Der Europäische Rechnungshof (EuRH) hat am 3. März seinen Bericht zur Binnenschifffahrt in Europa veröffentlicht. Dieser stellt den Bemühungen um die europäischen Wasserstraßen ein ziemlich schlechtes Zeugnis aus. So heißt es im Sonderbericht unter anderem, dass „die von der EU geförderten Maßnahmen zur Verlagerung des Güterverkehrs in Europa von der Straße auf die Binnenschifffahrt in den letzten 15 Jahren nur geringe Fortschritte verzeichnet haben“. Und das, obwohl für die EU-Binnenschifffahrtsprojekte zwischen 2007 und 2013 Fördermittel in Höhe von 1,278 Millionen Euro bereitgestellt wurden.

Engpässe nicht beseitigt

Doch laut EuRH sind die „Projekte nicht wirksam umgesetzt“ worden. So wurde eine Grundvoraussetzung der EU-Strategien für den Ausbau der Binnenschifffahrt – die Beseitigung der Engpässe – nicht erfüllt. Zu niedrige Brücken sowie ineffiziente Schleusen und Wasserabschnitte verhindern noch immer ein größeres Verkehrsaufkommen auf den Wasserstraßen.
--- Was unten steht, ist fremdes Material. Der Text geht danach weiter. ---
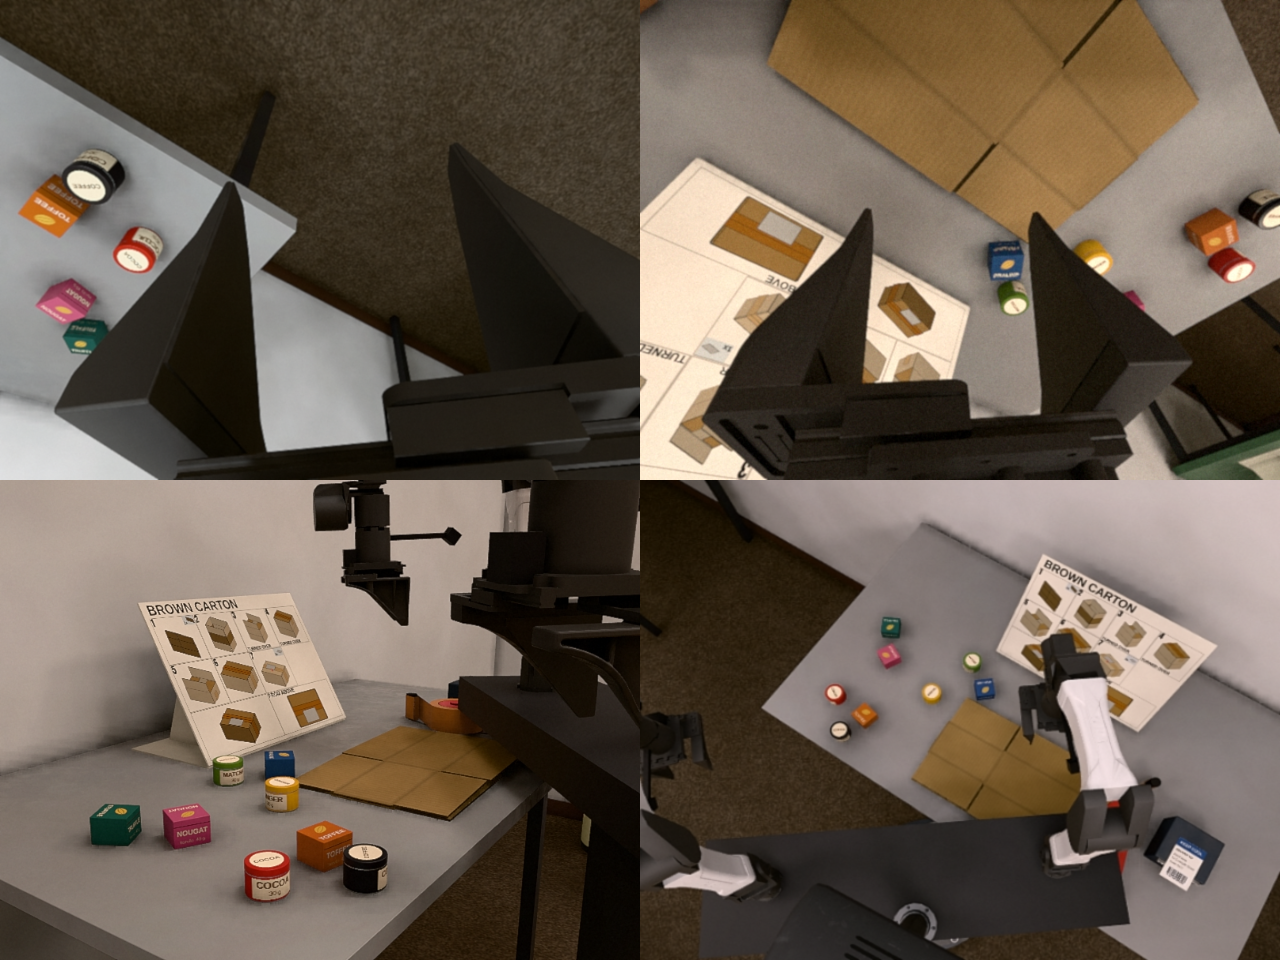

Der Europäische Rechnungshof nahm dabei auch die Mitgliedsländer in die Pflicht: Sie sollen zusätzliche Mittel aus nationalen und/oder privaten Quellen bereitstellen.

Außerdem sollte die Europäische Kommission zur Verbesserung der Koordinierung zwischen den Mitgliedstaaten:

  • Den potenziellen Markt und die Vorteile der Binnenschifffahrt in verschiedenen Flussabschnitten ausführlich analysieren und die Flüsse hinsichtlich ihres Potenzials klassifizieren;
  • mit den Mitgliedstaaten Ziele für die Beseitigung von Engpässen festlegen und
  • bei den Mitgliedstaaten entlang der wichtigsten Binnenschifffahrtskorridore regelmäßig Berichte über Instandhaltungsarbeiten sowie über deren Auswirkungen auf die Schiffbarkeit anfordern.